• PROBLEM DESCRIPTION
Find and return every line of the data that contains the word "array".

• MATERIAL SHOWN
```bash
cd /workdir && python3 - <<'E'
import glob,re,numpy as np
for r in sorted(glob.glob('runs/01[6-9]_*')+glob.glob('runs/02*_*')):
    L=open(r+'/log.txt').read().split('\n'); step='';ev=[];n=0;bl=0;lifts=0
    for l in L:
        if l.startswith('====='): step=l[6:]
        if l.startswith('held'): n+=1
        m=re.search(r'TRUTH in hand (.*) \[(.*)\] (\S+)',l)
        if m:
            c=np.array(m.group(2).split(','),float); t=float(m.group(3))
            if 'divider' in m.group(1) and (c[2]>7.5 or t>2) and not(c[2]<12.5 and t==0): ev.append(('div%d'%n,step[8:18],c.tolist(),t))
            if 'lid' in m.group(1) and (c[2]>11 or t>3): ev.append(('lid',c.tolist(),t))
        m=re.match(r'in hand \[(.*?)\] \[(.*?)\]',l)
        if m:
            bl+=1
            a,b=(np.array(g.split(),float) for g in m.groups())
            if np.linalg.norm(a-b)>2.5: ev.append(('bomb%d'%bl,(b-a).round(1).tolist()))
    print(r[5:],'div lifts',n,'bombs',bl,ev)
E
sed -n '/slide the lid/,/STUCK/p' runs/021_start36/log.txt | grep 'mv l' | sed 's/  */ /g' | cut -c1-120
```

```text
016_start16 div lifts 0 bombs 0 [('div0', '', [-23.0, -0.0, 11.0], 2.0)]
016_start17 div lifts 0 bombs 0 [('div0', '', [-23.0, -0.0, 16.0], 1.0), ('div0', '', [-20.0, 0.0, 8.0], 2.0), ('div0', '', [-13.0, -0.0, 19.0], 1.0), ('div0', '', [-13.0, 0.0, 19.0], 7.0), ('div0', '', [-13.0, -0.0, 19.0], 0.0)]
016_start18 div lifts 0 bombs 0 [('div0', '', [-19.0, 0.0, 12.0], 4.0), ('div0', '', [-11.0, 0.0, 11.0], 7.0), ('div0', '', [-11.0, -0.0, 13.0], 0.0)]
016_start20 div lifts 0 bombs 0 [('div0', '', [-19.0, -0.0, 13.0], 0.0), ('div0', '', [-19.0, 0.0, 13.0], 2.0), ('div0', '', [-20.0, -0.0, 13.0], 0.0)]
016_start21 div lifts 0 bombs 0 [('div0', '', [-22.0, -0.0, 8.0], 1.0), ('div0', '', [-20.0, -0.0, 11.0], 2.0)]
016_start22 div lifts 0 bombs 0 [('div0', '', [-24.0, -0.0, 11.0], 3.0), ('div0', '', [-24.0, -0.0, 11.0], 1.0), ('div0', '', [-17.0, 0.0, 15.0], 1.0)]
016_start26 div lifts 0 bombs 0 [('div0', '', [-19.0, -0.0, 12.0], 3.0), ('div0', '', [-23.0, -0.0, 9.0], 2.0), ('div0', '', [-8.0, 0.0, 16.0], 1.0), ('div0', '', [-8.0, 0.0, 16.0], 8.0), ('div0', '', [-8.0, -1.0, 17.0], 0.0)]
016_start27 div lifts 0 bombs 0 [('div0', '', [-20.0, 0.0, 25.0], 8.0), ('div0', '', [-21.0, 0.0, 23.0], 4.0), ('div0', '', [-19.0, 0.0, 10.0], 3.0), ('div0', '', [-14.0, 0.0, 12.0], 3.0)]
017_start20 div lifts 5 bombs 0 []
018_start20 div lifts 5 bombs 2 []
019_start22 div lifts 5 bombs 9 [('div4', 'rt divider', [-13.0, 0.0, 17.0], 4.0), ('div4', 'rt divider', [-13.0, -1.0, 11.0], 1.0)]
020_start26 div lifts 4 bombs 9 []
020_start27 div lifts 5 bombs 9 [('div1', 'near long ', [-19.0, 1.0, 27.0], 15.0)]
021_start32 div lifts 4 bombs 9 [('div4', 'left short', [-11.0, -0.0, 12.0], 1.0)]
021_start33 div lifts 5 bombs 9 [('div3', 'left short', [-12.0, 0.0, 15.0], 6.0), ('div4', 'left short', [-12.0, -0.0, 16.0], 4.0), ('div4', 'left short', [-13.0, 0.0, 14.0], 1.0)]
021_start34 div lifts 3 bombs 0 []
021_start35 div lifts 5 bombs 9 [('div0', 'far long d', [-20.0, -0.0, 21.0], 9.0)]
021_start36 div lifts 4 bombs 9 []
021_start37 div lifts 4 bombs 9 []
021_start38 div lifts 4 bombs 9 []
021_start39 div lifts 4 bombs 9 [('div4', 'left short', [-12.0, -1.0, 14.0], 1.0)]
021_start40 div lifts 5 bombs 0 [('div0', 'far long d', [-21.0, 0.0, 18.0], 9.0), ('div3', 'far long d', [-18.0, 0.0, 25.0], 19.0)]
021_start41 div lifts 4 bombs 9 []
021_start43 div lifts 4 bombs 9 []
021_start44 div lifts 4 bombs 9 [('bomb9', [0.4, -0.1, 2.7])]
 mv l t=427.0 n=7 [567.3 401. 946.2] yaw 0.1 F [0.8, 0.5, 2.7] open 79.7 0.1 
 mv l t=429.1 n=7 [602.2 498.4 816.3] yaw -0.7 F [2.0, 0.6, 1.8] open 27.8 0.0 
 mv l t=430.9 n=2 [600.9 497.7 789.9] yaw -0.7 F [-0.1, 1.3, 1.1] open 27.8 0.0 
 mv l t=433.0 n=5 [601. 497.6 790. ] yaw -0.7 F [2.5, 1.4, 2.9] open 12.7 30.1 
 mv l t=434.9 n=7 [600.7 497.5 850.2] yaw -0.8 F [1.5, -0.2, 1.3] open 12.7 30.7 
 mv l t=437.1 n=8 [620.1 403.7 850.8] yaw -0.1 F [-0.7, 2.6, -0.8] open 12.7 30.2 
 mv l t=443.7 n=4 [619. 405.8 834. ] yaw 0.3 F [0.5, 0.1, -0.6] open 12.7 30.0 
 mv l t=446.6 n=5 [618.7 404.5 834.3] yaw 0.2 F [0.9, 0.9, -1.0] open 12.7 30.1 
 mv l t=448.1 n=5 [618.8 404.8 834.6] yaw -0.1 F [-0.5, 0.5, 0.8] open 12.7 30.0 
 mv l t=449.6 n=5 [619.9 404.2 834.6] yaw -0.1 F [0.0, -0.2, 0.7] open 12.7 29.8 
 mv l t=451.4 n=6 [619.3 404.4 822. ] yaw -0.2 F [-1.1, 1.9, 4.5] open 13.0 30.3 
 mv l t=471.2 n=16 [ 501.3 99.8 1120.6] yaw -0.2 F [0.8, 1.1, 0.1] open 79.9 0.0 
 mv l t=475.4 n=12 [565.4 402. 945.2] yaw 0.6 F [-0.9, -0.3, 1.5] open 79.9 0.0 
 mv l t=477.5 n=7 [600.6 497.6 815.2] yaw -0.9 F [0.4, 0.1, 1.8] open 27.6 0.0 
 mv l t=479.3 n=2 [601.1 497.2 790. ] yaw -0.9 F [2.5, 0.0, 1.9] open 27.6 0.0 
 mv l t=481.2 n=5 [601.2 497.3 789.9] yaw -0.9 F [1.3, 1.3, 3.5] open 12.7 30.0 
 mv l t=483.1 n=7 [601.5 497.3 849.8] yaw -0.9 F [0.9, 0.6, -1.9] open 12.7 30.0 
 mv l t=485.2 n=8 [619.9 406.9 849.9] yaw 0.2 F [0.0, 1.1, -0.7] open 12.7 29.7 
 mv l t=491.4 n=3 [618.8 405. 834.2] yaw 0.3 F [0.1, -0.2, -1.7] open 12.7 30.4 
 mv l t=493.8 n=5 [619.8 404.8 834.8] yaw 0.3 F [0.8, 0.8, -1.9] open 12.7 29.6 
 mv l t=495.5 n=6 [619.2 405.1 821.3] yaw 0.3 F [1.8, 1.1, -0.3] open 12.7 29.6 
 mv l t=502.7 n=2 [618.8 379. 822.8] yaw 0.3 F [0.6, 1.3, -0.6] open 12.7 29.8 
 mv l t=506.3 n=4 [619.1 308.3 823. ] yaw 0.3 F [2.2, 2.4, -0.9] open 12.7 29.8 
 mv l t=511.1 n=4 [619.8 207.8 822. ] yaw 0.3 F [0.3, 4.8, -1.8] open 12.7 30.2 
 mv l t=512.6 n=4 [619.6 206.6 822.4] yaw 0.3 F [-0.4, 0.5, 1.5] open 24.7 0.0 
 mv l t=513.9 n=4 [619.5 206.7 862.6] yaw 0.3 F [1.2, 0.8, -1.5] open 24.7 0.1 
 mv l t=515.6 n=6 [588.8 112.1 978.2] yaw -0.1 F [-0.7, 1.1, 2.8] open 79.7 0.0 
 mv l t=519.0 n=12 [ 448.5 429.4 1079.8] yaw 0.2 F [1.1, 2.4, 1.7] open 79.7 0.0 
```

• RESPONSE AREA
            c=np.array(m.group(2).split(','),float); t=float(m.group(3))
            a,b=(np.array(g.split(),float) for g in m.groups())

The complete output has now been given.